IT業界で特に優秀な人のことを10x ナントカと呼ぶことがあります。engineerとかdeveloperとかprogrammerとか、コードを書く職業が入ることが多いようです。普通の人の10倍の生産性があるとか10人前役に立つとかそういった意味合いです。本当に10倍なのか、もっと高いんじゃないか、低いんじゃないか、1人に依存すると危ないんじゃないか、などということでときどき話題になるようです。これ自体はしばらく前からときどき見かける表現です。

先日とあるポッドキャストを聞いていたところ、10x(テンエックス)の部分だけが取り出されて、動詞として使われていました。それも、「10倍にする」という、字面からすぐ想像がつく意味ではなく、「10倍うまくやる」という意味だったようです。そんな使い方があるんだなあと思って調べてみたところ、形容詞としては、やはり数量として10倍にできるものにくっつくことが多いものの、10倍すごい、10倍の価値がある、10倍の生産性がある、というような意味で、数量と直接結び付かないものにくっつくことが増えつつあるようでした。動詞として使われることはあまりないように見えました。ただ、検索するのが難しいこともあり、実際のところはよくわかりません。

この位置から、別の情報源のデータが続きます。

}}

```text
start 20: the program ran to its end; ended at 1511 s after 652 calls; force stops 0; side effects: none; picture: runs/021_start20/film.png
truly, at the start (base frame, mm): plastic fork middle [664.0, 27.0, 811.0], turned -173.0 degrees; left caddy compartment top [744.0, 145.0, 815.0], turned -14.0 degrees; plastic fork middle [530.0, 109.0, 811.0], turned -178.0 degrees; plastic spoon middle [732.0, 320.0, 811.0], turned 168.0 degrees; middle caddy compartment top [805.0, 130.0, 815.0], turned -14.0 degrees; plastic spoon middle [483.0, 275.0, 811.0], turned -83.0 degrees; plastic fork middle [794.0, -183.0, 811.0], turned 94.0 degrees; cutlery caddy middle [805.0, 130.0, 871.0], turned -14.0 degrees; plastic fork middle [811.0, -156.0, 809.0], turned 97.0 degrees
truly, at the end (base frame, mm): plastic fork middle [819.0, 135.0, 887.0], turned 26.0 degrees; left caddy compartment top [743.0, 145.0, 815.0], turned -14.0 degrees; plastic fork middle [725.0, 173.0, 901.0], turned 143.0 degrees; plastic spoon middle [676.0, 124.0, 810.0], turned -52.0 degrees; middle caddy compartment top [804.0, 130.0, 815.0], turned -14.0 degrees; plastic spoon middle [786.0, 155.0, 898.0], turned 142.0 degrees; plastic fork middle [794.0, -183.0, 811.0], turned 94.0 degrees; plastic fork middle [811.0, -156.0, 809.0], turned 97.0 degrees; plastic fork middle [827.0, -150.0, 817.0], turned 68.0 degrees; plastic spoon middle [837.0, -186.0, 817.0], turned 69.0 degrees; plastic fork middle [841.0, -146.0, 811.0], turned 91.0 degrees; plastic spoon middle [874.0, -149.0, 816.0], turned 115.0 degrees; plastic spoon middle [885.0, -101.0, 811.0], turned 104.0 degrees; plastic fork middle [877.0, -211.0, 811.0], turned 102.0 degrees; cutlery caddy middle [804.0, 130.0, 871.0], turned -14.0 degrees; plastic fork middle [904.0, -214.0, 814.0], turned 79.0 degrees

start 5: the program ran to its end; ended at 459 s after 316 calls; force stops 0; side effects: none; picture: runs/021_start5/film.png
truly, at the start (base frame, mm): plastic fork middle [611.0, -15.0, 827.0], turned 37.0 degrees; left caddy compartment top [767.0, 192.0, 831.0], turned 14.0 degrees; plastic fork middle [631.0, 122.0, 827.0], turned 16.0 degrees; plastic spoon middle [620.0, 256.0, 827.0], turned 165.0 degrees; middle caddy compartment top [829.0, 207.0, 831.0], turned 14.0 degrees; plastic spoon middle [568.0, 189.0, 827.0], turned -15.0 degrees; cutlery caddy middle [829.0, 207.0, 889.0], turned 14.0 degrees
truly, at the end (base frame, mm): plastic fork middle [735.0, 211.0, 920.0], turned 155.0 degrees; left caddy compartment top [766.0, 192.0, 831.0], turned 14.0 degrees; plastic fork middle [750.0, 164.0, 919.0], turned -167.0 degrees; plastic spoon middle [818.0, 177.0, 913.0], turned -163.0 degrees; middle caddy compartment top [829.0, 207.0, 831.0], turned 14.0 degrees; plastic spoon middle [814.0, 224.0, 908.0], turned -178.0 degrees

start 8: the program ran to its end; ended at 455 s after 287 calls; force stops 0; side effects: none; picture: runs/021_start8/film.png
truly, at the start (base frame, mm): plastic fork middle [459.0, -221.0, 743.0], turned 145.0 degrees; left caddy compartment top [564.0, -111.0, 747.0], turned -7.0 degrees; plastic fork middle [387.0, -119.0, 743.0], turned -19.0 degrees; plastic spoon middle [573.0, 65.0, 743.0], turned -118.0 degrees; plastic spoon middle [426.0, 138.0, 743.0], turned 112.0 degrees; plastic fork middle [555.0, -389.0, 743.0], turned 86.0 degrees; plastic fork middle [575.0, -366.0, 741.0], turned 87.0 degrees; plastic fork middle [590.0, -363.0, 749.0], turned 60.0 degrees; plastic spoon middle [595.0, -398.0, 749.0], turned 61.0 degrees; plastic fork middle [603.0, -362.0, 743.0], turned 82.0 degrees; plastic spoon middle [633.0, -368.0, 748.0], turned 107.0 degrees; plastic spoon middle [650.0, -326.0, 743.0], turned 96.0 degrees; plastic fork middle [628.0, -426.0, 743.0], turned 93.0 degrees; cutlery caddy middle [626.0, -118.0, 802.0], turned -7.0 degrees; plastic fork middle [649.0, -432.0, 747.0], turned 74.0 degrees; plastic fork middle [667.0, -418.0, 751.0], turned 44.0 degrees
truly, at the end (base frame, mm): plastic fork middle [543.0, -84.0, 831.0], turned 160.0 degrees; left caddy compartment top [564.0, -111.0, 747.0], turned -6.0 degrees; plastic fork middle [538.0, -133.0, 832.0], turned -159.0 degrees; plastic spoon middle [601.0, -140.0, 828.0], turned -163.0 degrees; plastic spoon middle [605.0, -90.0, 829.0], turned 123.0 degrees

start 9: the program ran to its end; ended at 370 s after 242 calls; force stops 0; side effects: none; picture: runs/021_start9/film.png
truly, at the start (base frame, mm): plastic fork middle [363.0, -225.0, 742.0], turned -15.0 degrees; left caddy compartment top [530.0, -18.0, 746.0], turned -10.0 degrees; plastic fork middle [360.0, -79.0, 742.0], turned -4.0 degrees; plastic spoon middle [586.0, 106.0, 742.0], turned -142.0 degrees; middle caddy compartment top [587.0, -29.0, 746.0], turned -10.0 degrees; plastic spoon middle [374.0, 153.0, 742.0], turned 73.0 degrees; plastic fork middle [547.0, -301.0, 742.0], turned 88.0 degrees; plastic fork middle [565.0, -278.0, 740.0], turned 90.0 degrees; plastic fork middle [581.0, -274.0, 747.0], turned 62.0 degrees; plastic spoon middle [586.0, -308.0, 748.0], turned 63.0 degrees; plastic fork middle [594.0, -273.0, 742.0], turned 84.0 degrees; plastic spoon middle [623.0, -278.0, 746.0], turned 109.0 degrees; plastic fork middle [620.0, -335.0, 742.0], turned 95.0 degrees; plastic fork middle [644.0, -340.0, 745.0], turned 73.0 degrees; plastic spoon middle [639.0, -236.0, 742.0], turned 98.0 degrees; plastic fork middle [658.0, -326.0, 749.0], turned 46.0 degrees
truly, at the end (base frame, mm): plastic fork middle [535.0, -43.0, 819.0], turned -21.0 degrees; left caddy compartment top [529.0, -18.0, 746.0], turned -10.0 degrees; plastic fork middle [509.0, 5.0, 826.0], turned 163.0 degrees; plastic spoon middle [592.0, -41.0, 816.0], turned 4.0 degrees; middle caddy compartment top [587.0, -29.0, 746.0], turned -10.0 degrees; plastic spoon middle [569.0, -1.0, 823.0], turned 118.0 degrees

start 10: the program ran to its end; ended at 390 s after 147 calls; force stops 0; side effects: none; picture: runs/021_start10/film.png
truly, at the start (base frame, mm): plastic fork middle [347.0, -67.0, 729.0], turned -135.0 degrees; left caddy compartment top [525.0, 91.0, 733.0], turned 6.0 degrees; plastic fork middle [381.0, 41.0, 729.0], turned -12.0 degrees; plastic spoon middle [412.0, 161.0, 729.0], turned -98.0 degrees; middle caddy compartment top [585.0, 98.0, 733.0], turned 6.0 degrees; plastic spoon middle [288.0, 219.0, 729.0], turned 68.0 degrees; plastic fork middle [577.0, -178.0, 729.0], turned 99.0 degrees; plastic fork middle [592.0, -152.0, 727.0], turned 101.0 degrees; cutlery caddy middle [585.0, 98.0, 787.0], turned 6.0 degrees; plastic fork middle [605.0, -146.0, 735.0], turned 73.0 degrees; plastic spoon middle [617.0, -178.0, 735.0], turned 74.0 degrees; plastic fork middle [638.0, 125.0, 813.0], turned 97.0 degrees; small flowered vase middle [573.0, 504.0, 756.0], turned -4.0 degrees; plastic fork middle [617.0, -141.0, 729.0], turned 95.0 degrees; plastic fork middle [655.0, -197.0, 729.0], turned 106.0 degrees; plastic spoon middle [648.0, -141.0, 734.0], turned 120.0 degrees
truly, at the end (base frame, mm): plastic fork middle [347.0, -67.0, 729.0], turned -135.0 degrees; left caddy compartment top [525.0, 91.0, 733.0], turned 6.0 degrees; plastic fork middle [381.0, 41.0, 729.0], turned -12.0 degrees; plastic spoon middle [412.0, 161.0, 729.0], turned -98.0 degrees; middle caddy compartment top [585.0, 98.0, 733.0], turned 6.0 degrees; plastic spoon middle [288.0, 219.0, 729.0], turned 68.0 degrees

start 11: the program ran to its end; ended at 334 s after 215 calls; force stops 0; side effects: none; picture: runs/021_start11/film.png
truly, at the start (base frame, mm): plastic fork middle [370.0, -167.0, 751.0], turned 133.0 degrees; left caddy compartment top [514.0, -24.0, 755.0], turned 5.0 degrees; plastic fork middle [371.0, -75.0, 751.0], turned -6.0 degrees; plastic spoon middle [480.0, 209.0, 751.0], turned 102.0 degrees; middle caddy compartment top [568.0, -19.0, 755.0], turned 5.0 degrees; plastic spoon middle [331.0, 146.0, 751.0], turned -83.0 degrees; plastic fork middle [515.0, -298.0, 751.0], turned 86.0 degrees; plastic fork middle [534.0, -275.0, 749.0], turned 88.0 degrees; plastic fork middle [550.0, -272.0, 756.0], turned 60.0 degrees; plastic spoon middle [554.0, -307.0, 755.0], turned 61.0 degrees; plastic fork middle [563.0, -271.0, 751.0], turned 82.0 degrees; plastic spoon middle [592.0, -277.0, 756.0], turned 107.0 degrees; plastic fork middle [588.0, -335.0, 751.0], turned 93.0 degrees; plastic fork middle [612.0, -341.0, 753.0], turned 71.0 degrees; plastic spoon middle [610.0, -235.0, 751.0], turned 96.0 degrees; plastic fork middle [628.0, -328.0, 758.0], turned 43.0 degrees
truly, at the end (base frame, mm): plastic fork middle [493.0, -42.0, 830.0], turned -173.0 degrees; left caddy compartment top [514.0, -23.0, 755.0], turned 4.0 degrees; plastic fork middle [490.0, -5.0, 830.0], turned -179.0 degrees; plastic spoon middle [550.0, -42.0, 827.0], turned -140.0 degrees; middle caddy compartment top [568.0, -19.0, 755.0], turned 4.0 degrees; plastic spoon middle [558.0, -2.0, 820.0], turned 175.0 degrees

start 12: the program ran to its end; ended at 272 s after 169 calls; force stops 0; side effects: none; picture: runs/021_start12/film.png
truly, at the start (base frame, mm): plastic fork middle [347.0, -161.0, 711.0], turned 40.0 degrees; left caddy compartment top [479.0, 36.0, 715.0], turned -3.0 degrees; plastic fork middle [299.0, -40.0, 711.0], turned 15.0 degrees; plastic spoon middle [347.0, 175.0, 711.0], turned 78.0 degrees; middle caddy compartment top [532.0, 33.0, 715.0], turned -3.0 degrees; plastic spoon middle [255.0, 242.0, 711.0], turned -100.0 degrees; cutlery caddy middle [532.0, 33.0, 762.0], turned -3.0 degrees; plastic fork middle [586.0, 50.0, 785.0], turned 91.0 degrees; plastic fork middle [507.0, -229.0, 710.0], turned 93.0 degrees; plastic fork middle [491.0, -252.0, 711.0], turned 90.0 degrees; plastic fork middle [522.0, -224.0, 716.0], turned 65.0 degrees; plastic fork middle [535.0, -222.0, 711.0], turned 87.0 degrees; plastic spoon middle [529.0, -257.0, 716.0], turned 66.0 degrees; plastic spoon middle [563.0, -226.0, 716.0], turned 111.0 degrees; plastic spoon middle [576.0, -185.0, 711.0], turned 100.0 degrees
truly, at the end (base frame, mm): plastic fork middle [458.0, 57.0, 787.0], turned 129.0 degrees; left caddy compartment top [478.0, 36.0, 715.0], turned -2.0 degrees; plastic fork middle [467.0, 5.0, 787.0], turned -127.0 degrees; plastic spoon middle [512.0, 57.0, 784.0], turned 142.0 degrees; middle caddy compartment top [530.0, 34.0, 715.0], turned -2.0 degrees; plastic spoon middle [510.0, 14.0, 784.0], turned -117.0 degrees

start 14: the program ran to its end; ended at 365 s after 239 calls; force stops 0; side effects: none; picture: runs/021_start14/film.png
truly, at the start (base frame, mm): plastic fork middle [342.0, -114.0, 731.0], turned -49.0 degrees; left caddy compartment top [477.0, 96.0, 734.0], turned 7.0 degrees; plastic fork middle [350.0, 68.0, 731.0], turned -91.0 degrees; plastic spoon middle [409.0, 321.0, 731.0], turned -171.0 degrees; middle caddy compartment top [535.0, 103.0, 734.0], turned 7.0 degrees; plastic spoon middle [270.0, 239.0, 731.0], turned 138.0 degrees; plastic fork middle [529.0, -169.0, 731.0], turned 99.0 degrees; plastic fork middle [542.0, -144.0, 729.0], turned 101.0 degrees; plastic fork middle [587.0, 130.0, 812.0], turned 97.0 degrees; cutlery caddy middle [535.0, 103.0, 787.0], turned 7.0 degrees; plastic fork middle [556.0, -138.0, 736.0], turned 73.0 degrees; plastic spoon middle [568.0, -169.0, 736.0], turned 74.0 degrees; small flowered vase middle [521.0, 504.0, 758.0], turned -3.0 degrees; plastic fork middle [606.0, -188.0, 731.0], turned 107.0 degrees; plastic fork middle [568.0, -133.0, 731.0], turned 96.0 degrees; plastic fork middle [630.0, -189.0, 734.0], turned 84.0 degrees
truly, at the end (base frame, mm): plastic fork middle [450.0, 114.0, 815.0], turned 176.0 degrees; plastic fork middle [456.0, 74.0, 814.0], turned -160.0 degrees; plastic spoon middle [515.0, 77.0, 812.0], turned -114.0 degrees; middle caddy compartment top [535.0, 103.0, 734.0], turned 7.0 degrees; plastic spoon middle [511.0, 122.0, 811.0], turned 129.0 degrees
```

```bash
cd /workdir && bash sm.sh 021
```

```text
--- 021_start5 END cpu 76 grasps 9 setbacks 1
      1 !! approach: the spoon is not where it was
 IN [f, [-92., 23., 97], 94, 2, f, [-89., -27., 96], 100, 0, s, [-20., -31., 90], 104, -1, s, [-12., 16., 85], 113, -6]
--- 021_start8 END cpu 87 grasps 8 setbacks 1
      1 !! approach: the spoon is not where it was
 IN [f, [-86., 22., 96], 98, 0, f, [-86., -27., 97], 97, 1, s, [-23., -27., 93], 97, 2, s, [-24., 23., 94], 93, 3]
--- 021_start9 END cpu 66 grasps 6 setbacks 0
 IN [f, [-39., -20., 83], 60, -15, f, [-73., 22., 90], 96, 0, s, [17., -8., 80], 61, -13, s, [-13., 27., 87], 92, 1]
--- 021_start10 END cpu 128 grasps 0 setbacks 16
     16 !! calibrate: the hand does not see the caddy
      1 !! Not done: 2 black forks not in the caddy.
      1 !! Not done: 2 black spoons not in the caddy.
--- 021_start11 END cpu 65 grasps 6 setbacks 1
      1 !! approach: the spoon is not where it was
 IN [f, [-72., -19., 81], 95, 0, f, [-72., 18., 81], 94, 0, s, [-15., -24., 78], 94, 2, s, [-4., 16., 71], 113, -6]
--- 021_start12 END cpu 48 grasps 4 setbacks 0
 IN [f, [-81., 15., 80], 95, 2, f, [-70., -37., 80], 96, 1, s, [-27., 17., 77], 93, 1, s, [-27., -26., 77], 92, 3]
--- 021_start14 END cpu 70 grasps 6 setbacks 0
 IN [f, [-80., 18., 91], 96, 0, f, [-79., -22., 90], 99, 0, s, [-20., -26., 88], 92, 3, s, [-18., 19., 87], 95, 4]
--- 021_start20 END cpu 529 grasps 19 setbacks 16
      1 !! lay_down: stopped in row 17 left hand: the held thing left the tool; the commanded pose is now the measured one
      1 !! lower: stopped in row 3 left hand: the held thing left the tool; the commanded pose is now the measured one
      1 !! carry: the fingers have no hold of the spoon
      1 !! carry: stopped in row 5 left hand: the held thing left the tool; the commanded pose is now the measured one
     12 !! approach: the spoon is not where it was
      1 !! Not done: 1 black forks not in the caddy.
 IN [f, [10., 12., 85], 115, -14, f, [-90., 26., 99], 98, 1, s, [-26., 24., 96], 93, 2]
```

ポジティブな意味を添える単語、ネガティブな意味を添える単語というのがあって、強弱の問題があるとはいえ、翻訳するときはいちいち真面目に直訳しなくてもよろしい、という説があります。それに当てはめて考えると、この10xは「超すごい」とか「非常にすばらしい」とか「極めて優秀な」とかいう感じのようです。元々は根拠があって10だったはずなのに、数字は飾りになってしまって、しかもどう10倍くらいすごいのかは読み手が補って考えないといけないということで、だいぶ乱暴な表現ですね。ノリがいいので重宝されるのでしょう。